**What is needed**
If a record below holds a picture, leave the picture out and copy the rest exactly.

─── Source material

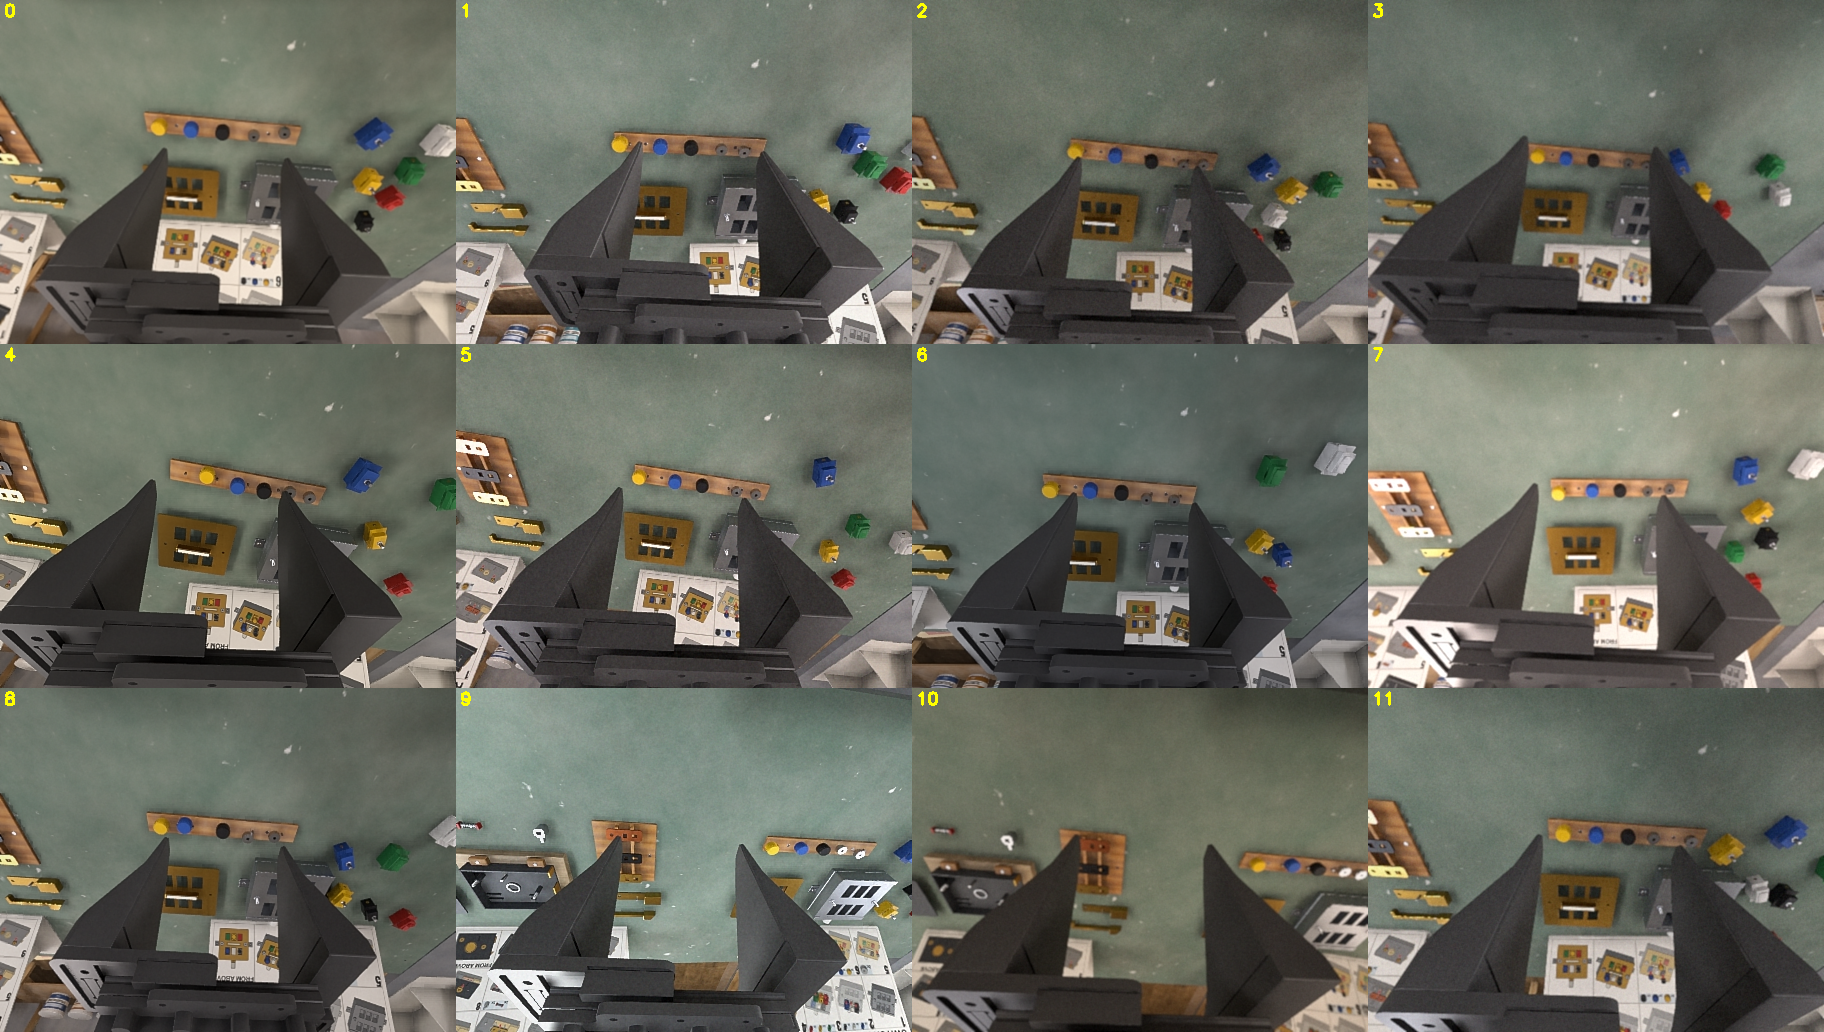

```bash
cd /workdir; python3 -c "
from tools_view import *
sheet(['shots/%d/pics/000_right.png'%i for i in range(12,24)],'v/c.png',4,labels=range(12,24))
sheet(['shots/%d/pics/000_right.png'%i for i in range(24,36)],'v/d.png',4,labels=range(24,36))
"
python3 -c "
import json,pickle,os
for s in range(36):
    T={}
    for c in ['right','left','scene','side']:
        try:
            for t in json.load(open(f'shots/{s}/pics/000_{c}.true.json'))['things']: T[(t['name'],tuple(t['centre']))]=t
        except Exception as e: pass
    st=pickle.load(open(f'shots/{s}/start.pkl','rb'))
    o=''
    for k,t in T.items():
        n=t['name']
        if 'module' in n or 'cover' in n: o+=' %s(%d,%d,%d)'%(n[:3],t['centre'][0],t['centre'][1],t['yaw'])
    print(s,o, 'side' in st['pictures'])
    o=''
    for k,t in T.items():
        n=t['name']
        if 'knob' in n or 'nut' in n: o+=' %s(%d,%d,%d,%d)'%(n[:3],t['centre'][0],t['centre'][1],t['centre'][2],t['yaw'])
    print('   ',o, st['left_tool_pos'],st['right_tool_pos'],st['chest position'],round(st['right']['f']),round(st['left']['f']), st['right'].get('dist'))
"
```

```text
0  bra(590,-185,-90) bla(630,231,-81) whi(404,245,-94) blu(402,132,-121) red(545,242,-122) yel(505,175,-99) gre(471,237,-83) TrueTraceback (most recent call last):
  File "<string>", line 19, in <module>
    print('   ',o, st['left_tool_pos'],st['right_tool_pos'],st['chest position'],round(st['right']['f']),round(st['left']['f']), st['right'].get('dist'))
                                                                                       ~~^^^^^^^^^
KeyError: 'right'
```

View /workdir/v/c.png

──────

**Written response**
```bash
cd /workdir; python3 -c "
from tools_view import *
sheet(['shots/%d/pics/000_right.png'%i for i in range(12,24)],'v/c.png',4,labels=range(12,24))
sheet(['shots/%d/pics/000_right.png'%i for i in range(24,36)],'v/d.png',4,labels=range(24,36))
"
python3 -c "
import json,pickle,os
for s in range(36):
    T={}
    for c in ['right','left','scene','side']:
        try:
            for t in json.load(open(f'shots/{s}/pics/000_{c}.true.json'))['things']: T[(t['name'],tuple(t['centre']))]=t
        except Exception as e: pass
    st=pickle.load(open(f'shots/{s}/start.pkl','rb'))
    o=''
    for k,t in T.items():
        n=t['name']
        if 'module' in n or 'cover' in n: o+=' %s(%d,%d,%d)'%(n[:3],t['centre'][0],t['centre'][1],t['yaw'])
    print(s,o, 'side' in st['pictures'])
    o=''
    for k,t in T.items():
        n=t['name']
        if 'knob' in n or 'nut' in n: o+=' %s(%d,%d,%d,%d)'%(n[:3],t['centre'][0],t['centre'][1],t['centre'][2],t['yaw'])
    print('   ',o, st['left_tool_pos'],st['right_tool_pos'],st['chest position'],round(st['right']['f']),round(st['left']['f']), st['right'].get('dist'))
"
```

```text
0  bra(590,-185,-90) bla(630,231,-81) whi(404,245,-94) blu(402,132,-121) red(545,242,-122) yel(505,175,-99) gre(471,237,-83) TrueTraceback (most recent call last):
  File "<string>", line 19, in <module>
    print('   ',o, st['left_tool_pos'],st['right_tool_pos'],st['chest position'],round(st['right']['f']),round(st['left']['f']), st['right'].get('dist'))
                                                                                       ~~^^^^^^^^^
KeyError: 'right'
```

View /workdir/v/c.png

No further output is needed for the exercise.